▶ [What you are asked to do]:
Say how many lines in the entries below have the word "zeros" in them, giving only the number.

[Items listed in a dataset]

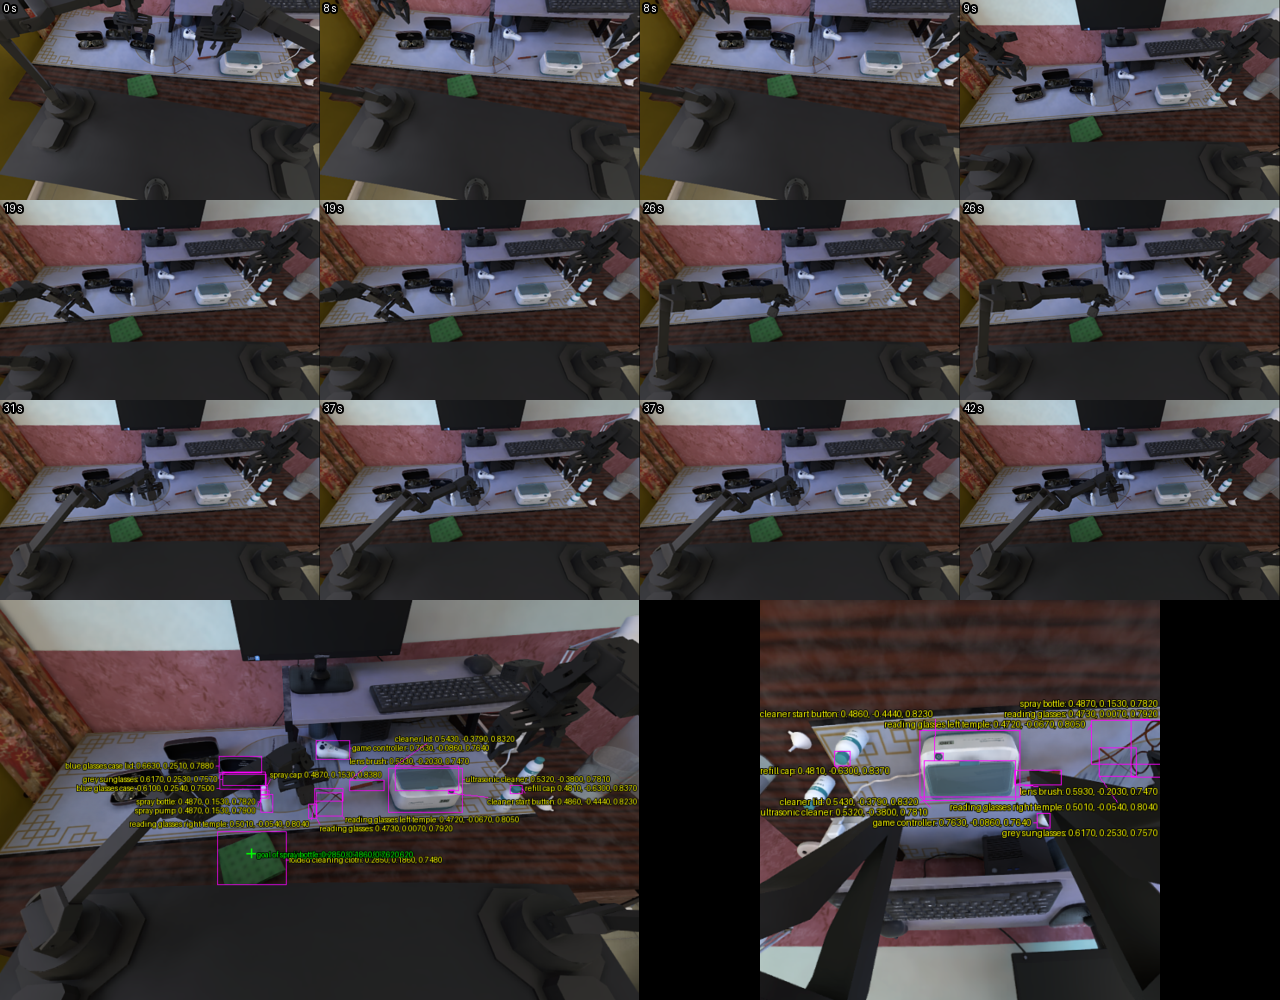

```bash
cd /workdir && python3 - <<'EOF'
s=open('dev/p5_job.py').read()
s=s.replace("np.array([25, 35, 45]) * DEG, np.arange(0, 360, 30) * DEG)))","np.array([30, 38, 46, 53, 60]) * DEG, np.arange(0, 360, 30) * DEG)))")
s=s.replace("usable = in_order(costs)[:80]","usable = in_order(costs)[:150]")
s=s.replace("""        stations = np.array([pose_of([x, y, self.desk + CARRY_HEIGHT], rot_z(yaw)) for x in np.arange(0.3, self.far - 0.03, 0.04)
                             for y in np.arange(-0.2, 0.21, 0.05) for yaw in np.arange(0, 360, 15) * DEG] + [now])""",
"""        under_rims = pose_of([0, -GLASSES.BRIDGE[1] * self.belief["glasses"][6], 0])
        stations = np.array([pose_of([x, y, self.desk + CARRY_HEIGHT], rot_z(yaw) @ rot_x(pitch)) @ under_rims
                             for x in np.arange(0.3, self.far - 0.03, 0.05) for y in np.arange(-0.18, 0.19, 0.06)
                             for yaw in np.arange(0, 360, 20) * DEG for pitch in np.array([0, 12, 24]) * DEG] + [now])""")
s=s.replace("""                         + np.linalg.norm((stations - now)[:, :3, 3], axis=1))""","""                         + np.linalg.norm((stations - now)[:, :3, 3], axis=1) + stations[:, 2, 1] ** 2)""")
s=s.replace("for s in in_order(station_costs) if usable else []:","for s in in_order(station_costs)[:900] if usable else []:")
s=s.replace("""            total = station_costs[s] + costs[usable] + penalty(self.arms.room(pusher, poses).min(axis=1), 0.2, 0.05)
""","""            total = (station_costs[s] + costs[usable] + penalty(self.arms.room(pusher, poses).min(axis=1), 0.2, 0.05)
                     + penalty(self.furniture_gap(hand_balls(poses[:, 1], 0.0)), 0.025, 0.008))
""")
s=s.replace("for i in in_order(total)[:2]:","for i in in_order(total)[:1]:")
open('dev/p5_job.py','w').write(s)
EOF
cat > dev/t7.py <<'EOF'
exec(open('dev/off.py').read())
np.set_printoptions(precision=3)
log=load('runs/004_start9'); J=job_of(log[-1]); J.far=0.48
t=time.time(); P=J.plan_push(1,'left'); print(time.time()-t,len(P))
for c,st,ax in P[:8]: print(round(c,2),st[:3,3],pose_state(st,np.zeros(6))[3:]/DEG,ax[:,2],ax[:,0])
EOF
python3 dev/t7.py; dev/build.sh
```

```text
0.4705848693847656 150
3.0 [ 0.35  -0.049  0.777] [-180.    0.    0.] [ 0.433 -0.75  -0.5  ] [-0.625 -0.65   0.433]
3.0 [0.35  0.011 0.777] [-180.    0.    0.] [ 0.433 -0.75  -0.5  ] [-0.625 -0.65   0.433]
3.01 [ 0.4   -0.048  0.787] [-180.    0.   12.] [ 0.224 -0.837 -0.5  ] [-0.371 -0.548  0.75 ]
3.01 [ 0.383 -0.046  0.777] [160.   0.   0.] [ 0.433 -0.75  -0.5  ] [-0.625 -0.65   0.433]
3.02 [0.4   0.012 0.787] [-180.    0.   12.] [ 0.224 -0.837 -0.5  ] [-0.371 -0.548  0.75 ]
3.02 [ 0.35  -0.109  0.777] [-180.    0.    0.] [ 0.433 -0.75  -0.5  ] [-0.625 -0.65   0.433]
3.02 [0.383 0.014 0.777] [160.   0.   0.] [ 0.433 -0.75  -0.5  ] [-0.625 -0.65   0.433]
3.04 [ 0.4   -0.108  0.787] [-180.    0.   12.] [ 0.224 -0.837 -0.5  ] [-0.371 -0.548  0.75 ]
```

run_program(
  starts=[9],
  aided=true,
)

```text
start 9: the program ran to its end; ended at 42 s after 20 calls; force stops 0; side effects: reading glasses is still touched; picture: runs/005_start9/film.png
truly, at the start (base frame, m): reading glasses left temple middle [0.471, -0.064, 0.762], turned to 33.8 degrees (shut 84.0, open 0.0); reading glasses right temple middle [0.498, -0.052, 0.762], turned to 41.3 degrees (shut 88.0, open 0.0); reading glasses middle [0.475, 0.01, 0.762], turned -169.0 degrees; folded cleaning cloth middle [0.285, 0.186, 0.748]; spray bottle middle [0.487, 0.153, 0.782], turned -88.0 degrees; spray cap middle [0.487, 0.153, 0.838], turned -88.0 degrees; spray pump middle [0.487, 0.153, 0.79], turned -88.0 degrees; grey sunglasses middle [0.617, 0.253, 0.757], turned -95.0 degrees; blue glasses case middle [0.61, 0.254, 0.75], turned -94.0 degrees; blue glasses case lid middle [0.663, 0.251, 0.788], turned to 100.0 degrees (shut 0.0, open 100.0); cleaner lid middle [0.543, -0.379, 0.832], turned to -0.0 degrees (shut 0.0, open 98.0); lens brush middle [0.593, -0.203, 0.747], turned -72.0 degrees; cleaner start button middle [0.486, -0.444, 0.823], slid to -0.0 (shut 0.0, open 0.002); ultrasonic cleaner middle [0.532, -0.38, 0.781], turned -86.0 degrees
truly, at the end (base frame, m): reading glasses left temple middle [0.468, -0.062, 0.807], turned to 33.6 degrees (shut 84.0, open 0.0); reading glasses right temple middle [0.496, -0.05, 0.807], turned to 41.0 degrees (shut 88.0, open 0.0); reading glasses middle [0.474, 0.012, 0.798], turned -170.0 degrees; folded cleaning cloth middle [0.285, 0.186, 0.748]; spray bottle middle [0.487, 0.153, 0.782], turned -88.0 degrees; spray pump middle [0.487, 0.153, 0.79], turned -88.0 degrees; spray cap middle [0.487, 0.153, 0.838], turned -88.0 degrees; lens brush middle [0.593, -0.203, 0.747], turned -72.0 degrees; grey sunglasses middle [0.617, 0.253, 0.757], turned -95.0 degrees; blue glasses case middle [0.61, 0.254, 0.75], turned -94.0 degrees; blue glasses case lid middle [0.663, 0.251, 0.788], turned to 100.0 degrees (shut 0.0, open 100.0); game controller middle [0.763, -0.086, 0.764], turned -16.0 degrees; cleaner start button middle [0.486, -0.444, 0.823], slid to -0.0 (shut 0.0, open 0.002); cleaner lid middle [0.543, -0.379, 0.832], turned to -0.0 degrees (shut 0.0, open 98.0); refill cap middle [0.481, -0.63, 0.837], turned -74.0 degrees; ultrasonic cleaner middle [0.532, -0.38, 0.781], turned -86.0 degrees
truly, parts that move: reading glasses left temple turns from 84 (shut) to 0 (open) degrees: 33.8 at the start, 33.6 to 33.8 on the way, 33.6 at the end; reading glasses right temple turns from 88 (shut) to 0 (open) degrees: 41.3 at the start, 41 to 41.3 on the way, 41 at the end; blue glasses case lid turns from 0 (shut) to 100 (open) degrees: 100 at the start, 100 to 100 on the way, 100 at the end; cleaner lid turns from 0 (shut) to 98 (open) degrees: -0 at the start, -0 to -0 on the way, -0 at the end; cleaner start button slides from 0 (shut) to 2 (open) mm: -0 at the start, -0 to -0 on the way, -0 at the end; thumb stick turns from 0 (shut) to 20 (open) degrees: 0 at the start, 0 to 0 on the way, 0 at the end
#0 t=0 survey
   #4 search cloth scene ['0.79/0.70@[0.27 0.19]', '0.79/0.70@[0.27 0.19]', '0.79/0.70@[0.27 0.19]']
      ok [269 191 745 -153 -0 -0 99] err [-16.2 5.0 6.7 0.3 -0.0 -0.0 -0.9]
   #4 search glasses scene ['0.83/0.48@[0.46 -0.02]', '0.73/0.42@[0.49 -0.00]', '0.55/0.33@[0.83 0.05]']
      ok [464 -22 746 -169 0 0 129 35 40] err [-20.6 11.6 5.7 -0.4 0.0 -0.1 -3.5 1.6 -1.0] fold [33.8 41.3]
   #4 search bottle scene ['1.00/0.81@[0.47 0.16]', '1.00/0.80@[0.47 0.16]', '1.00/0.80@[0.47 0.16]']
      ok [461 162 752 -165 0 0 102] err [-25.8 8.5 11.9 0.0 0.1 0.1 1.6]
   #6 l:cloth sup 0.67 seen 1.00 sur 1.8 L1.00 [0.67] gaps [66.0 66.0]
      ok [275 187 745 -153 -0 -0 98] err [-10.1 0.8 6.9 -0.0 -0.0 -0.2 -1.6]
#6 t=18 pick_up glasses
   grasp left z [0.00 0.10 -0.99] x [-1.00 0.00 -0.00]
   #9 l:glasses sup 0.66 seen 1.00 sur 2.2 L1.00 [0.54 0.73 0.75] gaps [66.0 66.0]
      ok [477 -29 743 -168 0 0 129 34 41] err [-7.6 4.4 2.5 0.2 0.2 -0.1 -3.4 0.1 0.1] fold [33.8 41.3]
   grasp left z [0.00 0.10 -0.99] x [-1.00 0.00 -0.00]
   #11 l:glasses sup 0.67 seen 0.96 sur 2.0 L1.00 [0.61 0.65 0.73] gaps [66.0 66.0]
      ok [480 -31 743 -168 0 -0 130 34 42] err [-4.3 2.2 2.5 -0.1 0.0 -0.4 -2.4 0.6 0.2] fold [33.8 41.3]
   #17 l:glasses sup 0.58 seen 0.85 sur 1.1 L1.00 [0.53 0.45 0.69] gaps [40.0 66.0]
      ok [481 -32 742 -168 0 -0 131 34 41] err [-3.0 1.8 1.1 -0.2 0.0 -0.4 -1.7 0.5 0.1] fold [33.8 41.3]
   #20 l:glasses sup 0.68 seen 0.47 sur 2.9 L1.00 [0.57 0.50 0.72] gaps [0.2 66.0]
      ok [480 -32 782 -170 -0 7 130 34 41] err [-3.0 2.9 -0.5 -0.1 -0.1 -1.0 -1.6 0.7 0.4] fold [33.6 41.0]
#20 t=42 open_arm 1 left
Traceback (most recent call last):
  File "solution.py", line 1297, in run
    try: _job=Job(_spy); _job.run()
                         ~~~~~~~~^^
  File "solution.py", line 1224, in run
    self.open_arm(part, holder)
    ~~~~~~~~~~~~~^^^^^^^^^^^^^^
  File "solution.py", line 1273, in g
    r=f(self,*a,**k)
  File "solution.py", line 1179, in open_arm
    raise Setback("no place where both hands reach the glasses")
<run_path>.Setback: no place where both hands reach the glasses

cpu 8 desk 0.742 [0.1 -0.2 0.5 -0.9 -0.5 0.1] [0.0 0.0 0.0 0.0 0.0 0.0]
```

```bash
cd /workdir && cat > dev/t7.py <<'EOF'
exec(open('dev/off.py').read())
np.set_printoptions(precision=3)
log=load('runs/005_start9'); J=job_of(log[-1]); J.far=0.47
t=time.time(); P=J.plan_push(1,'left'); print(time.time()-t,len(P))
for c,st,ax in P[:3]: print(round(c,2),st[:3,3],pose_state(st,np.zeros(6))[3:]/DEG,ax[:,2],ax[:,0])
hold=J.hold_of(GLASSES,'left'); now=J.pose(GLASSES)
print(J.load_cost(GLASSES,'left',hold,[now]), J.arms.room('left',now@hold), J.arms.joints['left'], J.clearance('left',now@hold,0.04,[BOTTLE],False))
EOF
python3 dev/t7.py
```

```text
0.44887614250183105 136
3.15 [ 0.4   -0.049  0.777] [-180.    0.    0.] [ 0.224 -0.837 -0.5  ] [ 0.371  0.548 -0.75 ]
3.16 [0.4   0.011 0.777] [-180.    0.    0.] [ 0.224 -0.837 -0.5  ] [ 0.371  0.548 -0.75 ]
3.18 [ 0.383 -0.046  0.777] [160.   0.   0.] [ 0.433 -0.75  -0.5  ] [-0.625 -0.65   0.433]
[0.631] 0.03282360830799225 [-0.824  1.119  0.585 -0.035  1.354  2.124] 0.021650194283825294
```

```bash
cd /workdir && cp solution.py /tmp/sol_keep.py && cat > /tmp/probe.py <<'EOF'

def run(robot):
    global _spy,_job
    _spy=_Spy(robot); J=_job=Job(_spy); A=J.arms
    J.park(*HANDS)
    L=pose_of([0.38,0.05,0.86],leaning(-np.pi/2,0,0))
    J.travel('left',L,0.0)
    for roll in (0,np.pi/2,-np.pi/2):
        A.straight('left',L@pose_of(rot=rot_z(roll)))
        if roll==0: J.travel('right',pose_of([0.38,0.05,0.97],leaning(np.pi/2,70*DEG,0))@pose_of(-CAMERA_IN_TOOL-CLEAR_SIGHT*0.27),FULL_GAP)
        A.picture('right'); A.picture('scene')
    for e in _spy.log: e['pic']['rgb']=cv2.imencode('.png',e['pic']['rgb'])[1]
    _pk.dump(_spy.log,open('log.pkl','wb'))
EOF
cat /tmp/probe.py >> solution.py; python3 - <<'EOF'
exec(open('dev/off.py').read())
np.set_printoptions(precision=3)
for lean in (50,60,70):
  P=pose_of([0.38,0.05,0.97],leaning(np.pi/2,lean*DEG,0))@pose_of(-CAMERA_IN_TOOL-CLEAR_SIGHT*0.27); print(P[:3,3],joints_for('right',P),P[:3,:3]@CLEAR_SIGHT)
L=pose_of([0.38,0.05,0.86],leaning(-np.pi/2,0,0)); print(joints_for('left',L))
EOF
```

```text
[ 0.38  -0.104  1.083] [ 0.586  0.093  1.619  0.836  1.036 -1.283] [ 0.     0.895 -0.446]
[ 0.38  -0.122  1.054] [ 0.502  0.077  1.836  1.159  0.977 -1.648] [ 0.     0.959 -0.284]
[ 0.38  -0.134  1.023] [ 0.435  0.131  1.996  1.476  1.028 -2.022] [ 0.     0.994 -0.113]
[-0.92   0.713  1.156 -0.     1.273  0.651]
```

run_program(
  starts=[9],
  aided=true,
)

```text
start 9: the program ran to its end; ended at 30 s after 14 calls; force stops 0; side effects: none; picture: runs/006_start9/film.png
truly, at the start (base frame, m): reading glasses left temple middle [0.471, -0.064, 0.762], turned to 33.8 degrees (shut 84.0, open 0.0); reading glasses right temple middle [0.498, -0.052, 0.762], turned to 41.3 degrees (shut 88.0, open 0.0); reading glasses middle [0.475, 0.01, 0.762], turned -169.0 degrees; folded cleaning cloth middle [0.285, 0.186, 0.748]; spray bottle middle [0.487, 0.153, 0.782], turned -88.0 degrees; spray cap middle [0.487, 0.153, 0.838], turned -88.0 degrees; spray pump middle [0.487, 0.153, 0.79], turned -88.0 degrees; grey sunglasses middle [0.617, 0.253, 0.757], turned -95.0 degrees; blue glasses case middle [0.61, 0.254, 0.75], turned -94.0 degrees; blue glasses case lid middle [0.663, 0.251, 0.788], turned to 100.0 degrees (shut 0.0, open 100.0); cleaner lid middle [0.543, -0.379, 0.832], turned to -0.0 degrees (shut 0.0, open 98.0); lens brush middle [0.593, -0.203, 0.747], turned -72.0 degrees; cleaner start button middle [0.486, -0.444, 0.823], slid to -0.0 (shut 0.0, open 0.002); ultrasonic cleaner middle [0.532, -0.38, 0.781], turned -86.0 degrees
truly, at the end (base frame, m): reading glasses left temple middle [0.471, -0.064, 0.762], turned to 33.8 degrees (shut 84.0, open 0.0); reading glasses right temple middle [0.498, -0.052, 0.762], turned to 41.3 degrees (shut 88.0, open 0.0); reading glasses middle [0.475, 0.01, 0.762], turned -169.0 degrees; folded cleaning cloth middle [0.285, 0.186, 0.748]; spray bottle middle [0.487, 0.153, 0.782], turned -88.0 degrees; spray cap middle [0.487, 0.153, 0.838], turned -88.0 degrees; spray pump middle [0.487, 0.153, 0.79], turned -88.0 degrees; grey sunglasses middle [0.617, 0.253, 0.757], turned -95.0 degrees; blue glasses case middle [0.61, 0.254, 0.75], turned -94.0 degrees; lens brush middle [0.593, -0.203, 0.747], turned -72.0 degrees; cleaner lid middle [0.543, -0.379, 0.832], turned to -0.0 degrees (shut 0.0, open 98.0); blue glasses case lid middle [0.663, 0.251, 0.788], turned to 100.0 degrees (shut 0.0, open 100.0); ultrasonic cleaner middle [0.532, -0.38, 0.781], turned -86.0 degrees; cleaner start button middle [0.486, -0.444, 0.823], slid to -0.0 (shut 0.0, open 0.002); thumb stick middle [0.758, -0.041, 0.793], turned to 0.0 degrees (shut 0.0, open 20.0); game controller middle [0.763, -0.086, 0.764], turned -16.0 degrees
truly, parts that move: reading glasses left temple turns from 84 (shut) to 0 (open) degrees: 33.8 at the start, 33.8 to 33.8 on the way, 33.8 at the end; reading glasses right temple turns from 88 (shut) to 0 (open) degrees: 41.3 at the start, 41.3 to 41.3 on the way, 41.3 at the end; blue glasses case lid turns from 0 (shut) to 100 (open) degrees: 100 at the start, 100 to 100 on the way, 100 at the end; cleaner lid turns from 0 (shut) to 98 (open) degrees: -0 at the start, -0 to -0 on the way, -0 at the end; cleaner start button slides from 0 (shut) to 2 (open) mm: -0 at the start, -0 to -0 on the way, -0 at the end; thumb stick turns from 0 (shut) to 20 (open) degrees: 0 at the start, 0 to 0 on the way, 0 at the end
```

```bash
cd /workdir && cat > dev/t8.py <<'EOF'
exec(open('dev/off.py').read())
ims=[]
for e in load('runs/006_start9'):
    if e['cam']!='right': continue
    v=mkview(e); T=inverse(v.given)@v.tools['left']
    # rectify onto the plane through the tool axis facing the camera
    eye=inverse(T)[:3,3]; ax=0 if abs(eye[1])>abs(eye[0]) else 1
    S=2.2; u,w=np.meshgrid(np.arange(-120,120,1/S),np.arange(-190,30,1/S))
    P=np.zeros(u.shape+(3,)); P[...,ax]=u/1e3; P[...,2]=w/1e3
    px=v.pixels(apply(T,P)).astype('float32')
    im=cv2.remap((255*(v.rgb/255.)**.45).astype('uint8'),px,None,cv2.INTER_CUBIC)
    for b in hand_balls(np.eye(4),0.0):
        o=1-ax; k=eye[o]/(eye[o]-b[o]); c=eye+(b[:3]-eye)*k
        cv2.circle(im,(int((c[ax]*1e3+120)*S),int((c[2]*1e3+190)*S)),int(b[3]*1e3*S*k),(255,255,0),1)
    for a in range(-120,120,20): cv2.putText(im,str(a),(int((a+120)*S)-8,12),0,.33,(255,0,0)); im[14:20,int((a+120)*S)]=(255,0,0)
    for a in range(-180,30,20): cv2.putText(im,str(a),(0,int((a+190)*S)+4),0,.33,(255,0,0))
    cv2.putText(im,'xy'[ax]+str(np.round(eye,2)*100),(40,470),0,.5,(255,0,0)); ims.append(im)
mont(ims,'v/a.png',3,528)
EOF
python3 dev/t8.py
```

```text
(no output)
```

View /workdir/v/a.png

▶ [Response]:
3